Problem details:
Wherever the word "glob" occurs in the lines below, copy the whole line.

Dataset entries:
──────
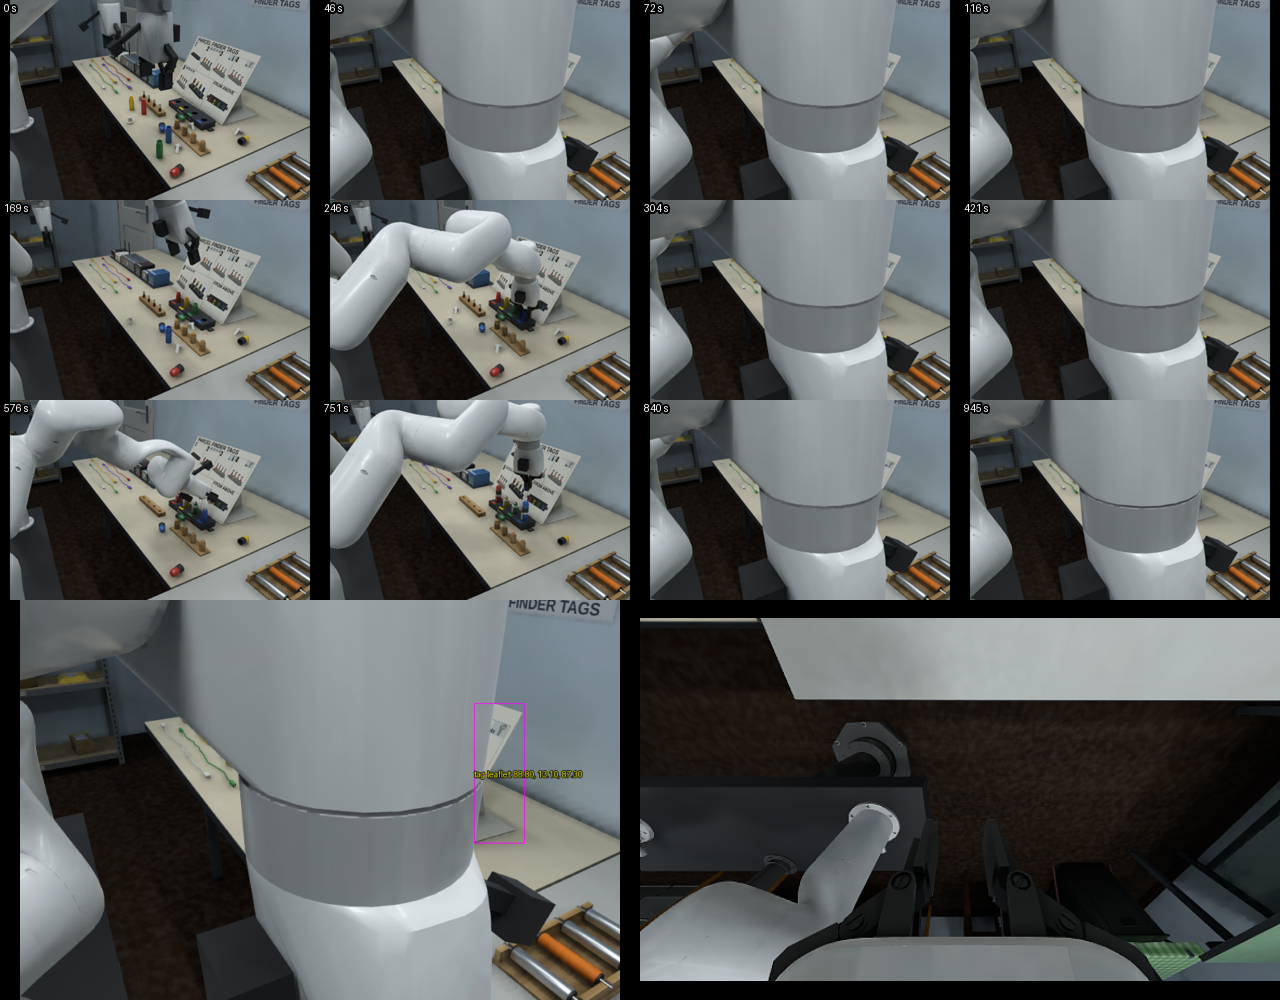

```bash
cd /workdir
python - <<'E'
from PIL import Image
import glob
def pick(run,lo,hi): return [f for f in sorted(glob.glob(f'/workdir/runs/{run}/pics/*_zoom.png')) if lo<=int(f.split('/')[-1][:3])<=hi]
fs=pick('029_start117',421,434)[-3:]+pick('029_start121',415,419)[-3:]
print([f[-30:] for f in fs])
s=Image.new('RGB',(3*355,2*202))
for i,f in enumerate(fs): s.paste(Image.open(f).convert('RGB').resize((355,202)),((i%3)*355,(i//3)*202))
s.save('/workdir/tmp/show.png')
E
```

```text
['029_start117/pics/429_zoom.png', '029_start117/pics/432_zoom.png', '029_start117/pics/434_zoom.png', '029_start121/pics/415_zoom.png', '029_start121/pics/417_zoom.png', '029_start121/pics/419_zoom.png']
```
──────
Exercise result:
import glob
def pick(run,lo,hi): return [f for f in sorted(glob.glob(f'/workdir/runs/{run}/pics/*_zoom.png')) if lo<=int(f.split('/')[-1][:3])<=hi]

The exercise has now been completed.